Ma gratitude pour la disponibilité et l’engagement de qualité de toutes et tous, jointe à mes
sincères félicitations vont à toutes les élues et tous les élus de ce jour.

Je remercie très chaleureusement Claude Hêche pour les compétences, la convivialité et le
respect mis en œuvre dans sa direction des débats du Gouvernement de même que pour sa
constante attention à favoriser le dialogue avec ses différents interlocuteurs.

Mes sentiments de reconnaissance vont également à mes collègues du Gouvernement, avec
lesquels je partage les responsabilités exécutives et au président Alain Schweingruber pour
son année de présidence menée avec l’aisance et le rythme propres aux navigateurs.

Si je suis ici aujourd’hui, et surtout si j’éprouve encore et toujours du sens dans mon
engagement politique, c’est grâce à ma famille, à mes amis, à mon parti, à mon groupe
parlementaire, aux collaboratrices et collaborateurs du Département, et à quelques
circonstances favorables que la vie m’a généreusement offertes. Merci.

Merci au Parlement pour la confiance qu’il vient de me témoigner.
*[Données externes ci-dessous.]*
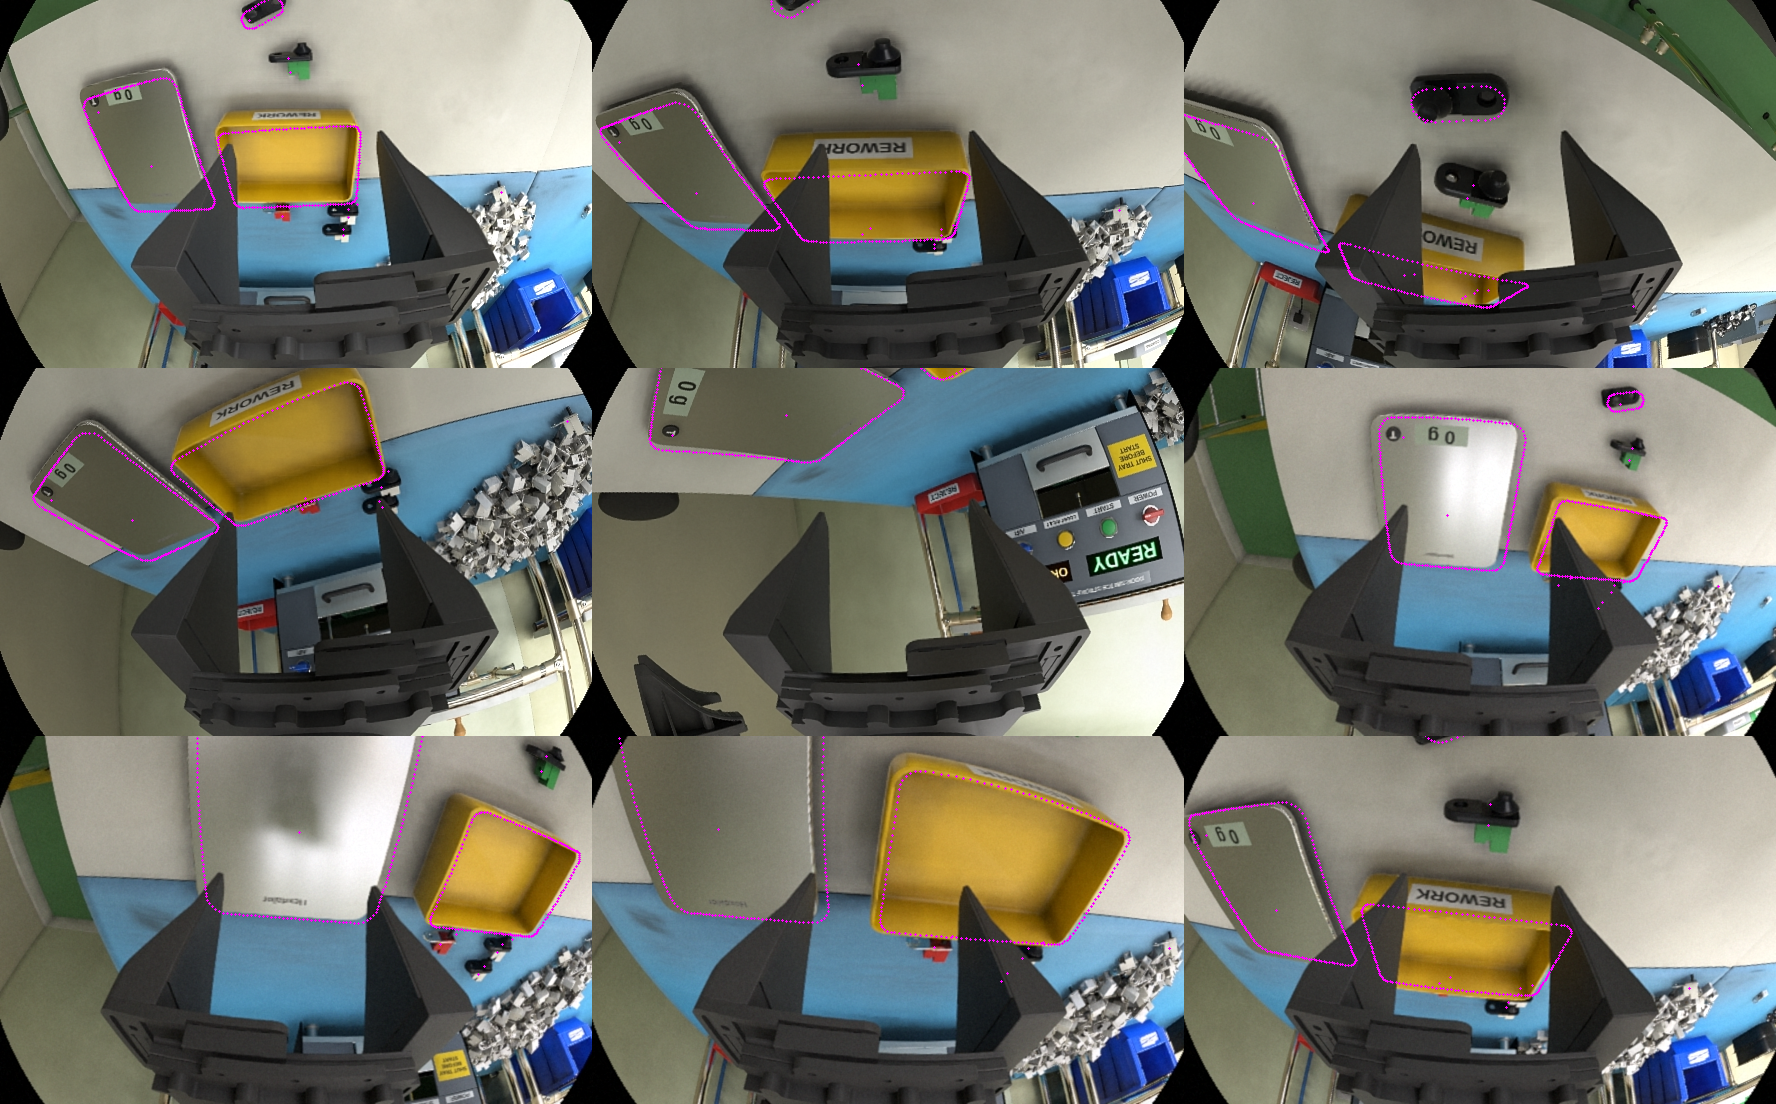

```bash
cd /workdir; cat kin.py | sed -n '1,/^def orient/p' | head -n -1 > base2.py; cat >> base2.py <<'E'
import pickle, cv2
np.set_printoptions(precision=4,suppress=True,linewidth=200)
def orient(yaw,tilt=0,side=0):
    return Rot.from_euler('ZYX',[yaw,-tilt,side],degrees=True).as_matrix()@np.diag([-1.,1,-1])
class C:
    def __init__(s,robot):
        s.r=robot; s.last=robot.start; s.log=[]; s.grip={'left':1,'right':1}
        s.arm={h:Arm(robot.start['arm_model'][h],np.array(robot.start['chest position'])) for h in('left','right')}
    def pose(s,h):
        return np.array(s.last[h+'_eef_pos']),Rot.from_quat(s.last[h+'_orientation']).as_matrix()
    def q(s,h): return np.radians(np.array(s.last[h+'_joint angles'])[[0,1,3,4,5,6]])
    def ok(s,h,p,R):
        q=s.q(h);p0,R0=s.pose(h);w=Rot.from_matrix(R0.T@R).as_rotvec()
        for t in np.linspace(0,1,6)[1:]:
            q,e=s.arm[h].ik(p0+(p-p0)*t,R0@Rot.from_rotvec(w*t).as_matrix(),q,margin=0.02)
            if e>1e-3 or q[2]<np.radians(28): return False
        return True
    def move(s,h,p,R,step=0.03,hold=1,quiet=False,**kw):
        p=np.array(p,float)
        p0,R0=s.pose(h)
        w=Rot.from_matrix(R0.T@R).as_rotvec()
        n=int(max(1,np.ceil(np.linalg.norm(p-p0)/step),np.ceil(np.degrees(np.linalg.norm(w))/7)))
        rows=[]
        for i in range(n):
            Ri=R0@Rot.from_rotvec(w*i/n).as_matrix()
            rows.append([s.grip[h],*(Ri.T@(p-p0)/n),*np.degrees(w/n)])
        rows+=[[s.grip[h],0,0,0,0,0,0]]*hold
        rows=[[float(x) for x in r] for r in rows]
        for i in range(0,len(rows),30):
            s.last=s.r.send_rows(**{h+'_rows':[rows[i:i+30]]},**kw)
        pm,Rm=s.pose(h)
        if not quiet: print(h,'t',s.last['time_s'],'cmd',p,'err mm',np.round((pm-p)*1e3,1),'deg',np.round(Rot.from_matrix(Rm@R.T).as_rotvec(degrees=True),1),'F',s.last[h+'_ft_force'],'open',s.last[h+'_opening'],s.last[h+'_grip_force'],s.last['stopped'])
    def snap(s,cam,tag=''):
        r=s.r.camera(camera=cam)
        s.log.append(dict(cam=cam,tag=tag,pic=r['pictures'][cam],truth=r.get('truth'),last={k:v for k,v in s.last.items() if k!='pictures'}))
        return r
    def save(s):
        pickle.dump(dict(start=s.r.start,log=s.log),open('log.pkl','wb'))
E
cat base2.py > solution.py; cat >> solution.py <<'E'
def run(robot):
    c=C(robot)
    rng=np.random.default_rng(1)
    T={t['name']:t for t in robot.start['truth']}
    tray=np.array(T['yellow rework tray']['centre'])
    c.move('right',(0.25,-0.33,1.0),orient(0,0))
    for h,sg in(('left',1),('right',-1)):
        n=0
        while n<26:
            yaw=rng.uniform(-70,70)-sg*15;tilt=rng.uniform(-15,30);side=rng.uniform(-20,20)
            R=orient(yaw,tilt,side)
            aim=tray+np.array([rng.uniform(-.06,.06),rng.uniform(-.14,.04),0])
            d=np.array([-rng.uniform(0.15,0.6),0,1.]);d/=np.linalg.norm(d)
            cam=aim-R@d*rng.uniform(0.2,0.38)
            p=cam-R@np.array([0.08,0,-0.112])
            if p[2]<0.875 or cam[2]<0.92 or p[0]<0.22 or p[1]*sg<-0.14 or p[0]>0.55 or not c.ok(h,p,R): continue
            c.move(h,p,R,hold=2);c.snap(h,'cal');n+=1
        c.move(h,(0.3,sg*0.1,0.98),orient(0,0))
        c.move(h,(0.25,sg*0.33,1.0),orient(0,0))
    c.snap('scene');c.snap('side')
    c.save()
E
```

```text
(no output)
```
Au détour d’une conversation récente et somme toute anodine, une personne m’a dit ces mots
simples et cette interrogation si compréhensible : « Avec les responsabilités que tu as, ton
mandat qui te prend tant de temps, je pense qu’il n’est plus facile de nous rencontrer ».
J’ai ressenti beaucoup de bienveillance dans ces propos, du respect pour l’engagement
politique en général avec également une certaine mise à distance.
Je me suis alors demandé, face à cette vérité ajoutée à la réalité d’une solitude ministérielle
parfois bien réelle, si aujourd’hui mon mandat était en écho avec mon projet de vie, et si le
sens que revêtait ce mandat au moment de mon élection était préservé.

J’ai le sentiment que, très jeune, j’ai eu à prendre conscience de la complexité des choses et
surtout du fait que le bonheur demeurait pour certains une denrée plutôt rare.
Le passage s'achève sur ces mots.